King Charles VI ‘The Mad’ and the Glass Delusion

King Charles VI

King Charles VI

1380-1415 French King Charles VI, commonly called ‘Charles the Mad,’ suffered from servere mental illness episodes through his life, including murdering his four of his own knights while in a psychosis, forgetting his name and that he was king, at times not recognizing his wife and kids, running through the halls of his castle until exhausted and screaming uncontrollably due to unseen enemies.

His most curious psychosis was that he at times thought he was made of glass. During these times, he would not let anyone touch him, was scared of furniture and even reinforced his clothes with metal rods to prevent accidental breakage.

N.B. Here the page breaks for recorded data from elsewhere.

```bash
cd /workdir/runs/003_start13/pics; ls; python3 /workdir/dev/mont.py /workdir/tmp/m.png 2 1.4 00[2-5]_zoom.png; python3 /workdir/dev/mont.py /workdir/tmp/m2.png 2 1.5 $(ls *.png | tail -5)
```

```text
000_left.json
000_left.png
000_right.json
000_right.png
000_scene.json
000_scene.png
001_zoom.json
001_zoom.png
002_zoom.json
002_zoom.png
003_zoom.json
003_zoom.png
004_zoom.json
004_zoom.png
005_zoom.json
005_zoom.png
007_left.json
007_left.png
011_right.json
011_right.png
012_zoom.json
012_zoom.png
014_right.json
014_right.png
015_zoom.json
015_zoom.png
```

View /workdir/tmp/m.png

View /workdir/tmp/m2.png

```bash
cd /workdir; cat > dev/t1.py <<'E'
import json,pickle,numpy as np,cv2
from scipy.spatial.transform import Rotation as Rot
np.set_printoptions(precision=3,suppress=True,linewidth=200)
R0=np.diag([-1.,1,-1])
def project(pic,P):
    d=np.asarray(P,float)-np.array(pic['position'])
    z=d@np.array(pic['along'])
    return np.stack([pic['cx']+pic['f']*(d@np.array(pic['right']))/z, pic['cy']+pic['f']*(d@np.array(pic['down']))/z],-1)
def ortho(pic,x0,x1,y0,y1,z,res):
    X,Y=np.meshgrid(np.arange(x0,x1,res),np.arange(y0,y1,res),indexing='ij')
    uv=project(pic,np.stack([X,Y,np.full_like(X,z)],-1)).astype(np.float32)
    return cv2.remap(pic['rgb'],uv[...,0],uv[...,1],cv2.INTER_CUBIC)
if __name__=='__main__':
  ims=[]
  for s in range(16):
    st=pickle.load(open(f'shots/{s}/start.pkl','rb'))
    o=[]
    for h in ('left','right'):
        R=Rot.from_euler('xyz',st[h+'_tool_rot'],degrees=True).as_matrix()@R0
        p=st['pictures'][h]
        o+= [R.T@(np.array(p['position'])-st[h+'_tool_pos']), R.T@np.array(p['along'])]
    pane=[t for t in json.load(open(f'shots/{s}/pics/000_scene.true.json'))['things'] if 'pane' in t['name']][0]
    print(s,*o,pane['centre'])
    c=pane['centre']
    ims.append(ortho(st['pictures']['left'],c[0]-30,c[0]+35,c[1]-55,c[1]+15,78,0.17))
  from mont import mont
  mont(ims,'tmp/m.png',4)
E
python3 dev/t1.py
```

Modern physicians and scholars have studied this so called ‘glass delusion.’ Though many experts today believe Charles suffered from schizophrenia or bipolar disorder, the glass delusion remains something of a mystery. There are few and unverified modern cases of people thinking they are made of glass, but there are numerous historical examples. A 1621 medical book by a prominent Oxford University professor described how mentally ill people were known to have thought they were made of glass, cork, feathers and lead, which the professor compared to psychiatric disorders of seeing demons and devils. 1800s Princess Alexandra of Bavaria, who had numerous neurosis and minor psychosis, thought she had swallowed a glass piano as a child and it was still inside her as an adult. Examples of people with the glass delusion appear in old literature, including a Miguel de Cervantes story where a poisoned law student falls into a long depression and believes he’s glass and a Rene Descartes philosophical essay where he uses an example of an insane person who thinks he’s glass.